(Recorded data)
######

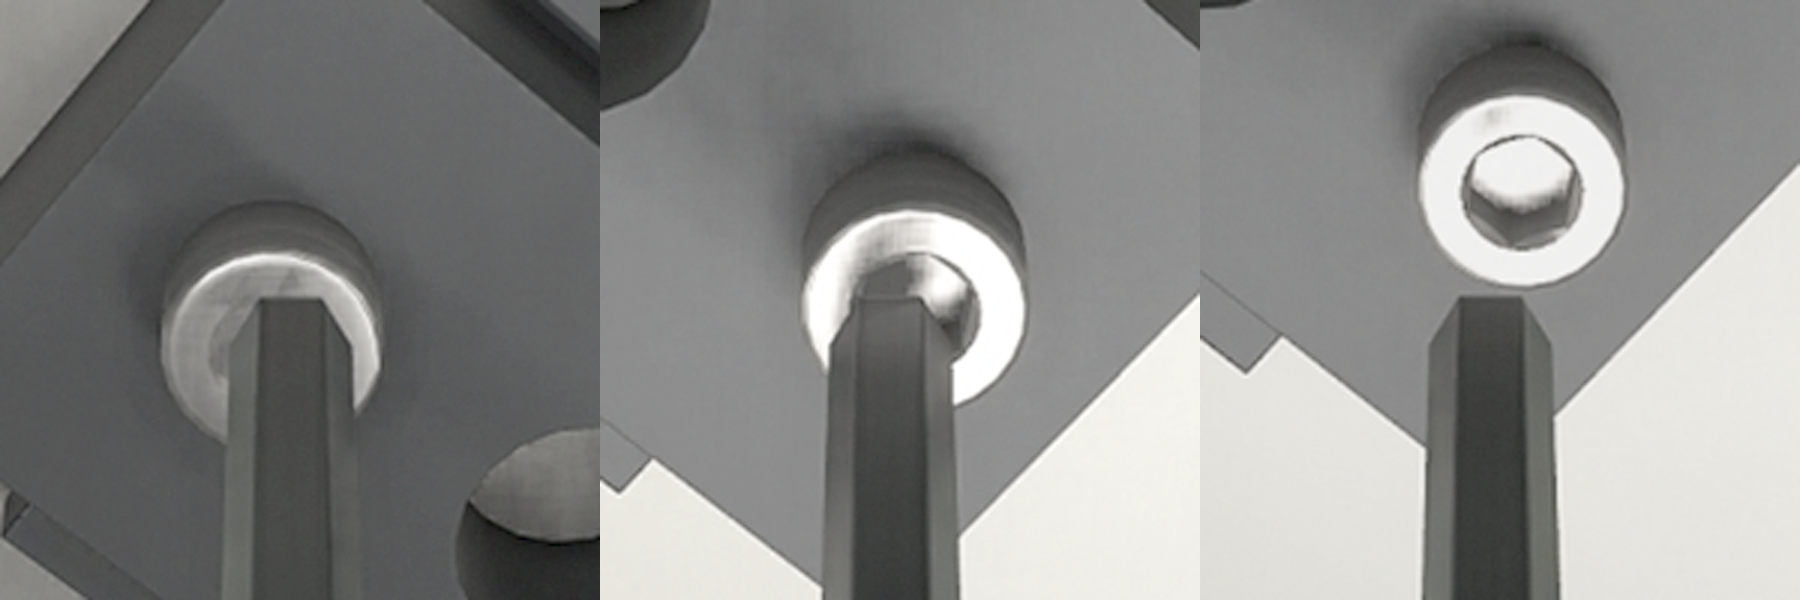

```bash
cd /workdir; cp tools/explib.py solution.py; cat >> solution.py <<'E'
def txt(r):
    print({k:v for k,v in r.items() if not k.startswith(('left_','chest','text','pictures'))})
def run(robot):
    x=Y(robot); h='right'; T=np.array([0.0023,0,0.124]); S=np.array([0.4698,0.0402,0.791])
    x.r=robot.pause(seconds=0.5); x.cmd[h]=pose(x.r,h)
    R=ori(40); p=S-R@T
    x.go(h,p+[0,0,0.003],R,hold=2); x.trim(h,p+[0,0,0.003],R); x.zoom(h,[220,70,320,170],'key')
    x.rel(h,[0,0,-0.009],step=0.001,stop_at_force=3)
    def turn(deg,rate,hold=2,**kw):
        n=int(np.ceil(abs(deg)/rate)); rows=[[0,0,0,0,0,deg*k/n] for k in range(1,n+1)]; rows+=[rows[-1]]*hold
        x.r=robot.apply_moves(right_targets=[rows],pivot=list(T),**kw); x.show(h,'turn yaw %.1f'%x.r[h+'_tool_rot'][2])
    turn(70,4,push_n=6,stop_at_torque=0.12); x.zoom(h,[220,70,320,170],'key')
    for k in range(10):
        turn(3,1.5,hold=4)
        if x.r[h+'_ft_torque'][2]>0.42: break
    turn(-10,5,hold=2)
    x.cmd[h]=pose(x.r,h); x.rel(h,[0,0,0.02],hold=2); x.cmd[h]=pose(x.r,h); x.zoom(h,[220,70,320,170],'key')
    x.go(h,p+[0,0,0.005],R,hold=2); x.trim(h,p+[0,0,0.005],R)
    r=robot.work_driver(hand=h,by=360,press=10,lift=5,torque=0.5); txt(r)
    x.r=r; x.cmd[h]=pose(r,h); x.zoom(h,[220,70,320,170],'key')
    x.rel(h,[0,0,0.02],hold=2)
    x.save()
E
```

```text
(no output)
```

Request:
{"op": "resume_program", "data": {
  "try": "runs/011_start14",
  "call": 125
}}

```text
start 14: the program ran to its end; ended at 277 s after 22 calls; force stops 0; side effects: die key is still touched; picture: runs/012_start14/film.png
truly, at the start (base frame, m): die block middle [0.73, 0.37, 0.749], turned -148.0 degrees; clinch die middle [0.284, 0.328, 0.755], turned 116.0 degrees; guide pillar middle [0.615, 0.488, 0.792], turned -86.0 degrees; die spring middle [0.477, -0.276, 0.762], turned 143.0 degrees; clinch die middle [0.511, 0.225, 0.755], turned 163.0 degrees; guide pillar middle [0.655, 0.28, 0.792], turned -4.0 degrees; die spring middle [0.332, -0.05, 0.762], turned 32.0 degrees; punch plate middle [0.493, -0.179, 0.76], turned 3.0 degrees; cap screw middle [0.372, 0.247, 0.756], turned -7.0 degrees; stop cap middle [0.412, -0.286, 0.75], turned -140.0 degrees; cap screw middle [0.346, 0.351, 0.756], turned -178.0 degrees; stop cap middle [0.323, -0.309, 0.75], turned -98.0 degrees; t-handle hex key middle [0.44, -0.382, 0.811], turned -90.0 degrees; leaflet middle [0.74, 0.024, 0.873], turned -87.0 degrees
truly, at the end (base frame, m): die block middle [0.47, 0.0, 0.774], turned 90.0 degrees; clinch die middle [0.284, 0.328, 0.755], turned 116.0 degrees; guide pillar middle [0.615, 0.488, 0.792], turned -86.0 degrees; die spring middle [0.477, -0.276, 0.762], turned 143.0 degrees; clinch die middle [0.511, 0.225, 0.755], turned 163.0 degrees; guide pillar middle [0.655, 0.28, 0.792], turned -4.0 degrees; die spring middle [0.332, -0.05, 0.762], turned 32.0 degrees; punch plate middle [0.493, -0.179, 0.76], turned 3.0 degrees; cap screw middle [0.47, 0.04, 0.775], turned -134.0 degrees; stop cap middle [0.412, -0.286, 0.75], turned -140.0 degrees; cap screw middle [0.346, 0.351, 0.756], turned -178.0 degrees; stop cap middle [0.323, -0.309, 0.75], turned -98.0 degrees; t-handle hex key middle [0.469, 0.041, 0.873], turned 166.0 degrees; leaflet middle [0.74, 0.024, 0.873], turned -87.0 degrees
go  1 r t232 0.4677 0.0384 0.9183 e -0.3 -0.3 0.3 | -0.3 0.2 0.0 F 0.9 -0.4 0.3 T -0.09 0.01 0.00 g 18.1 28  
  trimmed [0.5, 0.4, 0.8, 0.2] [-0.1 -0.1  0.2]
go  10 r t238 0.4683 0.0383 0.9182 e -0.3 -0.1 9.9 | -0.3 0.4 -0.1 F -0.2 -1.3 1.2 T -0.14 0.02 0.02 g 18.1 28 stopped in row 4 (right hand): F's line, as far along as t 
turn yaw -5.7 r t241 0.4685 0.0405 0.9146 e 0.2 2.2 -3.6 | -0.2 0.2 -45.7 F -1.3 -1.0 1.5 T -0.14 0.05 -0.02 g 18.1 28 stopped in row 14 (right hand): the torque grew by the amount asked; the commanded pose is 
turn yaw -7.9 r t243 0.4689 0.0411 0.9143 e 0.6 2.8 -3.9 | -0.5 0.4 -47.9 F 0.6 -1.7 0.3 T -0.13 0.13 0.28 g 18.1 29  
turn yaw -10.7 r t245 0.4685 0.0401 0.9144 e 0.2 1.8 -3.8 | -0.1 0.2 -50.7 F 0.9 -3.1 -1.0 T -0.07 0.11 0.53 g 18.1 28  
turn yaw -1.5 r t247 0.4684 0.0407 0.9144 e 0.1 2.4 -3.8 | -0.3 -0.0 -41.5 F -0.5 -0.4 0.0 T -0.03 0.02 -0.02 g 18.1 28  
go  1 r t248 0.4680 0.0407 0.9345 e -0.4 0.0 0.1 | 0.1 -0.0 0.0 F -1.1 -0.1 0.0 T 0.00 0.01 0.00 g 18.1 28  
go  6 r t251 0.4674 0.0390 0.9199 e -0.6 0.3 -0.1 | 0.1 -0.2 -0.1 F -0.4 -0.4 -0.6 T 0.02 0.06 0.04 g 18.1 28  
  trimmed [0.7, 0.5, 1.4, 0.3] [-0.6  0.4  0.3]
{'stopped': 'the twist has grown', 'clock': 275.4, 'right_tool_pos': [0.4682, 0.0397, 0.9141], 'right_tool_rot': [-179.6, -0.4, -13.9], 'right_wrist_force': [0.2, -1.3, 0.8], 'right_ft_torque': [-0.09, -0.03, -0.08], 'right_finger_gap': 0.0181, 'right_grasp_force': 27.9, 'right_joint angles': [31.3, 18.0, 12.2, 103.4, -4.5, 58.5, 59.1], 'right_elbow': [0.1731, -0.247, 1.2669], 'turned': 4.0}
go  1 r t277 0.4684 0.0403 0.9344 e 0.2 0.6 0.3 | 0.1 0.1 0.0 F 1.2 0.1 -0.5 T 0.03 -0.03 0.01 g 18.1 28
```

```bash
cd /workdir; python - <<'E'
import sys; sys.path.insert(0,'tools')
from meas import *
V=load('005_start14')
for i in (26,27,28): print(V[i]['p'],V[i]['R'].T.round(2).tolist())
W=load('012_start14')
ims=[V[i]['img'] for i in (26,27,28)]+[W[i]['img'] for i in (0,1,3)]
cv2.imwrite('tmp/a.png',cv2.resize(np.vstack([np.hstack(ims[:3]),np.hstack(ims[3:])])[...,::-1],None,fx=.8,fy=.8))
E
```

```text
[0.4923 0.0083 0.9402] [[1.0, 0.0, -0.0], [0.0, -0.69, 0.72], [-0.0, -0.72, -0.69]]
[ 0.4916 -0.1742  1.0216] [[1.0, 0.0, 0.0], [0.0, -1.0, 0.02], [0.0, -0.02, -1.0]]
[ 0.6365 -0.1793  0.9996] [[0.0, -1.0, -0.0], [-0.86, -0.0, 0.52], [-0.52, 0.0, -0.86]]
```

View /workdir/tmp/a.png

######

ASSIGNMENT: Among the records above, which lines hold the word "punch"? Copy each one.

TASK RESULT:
truly, at the start (base frame, m): die block middle [0.73, 0.37, 0.749], turned -148.0 degrees; clinch die middle [0.284, 0.328, 0.755], turned 116.0 degrees; guide pillar middle [0.615, 0.488, 0.792], turned -86.0 degrees; die spring middle [0.477, -0.276, 0.762], turned 143.0 degrees; clinch die middle [0.511, 0.225, 0.755], turned 163.0 degrees; guide pillar middle [0.655, 0.28, 0.792], turned -4.0 degrees; die spring middle [0.332, -0.05, 0.762], turned 32.0 degrees; punch plate middle [0.493, -0.179, 0.76], turned 3.0 degrees; cap screw middle [0.372, 0.247, 0.756], turned -7.0 degrees; stop cap middle [0.412, -0.286, 0.75], turned -140.0 degrees; cap screw middle [0.346, 0.351, 0.756], turned -178.0 degrees; stop cap middle [0.323, -0.309, 0.75], turned -98.0 degrees; t-handle hex key middle [0.44, -0.382, 0.811], turned -90.0 degrees; leaflet middle [0.74, 0.024, 0.873], turned -87.0 degrees
truly, at the end (base frame, m): die block middle [0.47, 0.0, 0.774], turned 90.0 degrees; clinch die middle [0.284, 0.328, 0.755], turned 116.0 degrees; guide pillar middle [0.615, 0.488, 0.792], turned -86.0 degrees; die spring middle [0.477, -0.276, 0.762], turned 143.0 degrees; clinch die middle [0.511, 0.225, 0.755], turned 163.0 degrees; guide pillar middle [0.655, 0.28, 0.792], turned -4.0 degrees; die spring middle [0.332, -0.05, 0.762], turned 32.0 degrees; punch plate middle [0.493, -0.179, 0.76], turned 3.0 degrees; cap screw middle [0.47, 0.04, 0.775], turned -134.0 degrees; stop cap middle [0.412, -0.286, 0.75], turned -140.0 degrees; cap screw middle [0.346, 0.351, 0.756], turned -178.0 degrees; stop cap middle [0.323, -0.309, 0.75], turned -98.0 degrees; t-handle hex key middle [0.469, 0.041, 0.873], turned 166.0 degrees; leaflet middle [0.74, 0.024, 0.873], turned -87.0 degrees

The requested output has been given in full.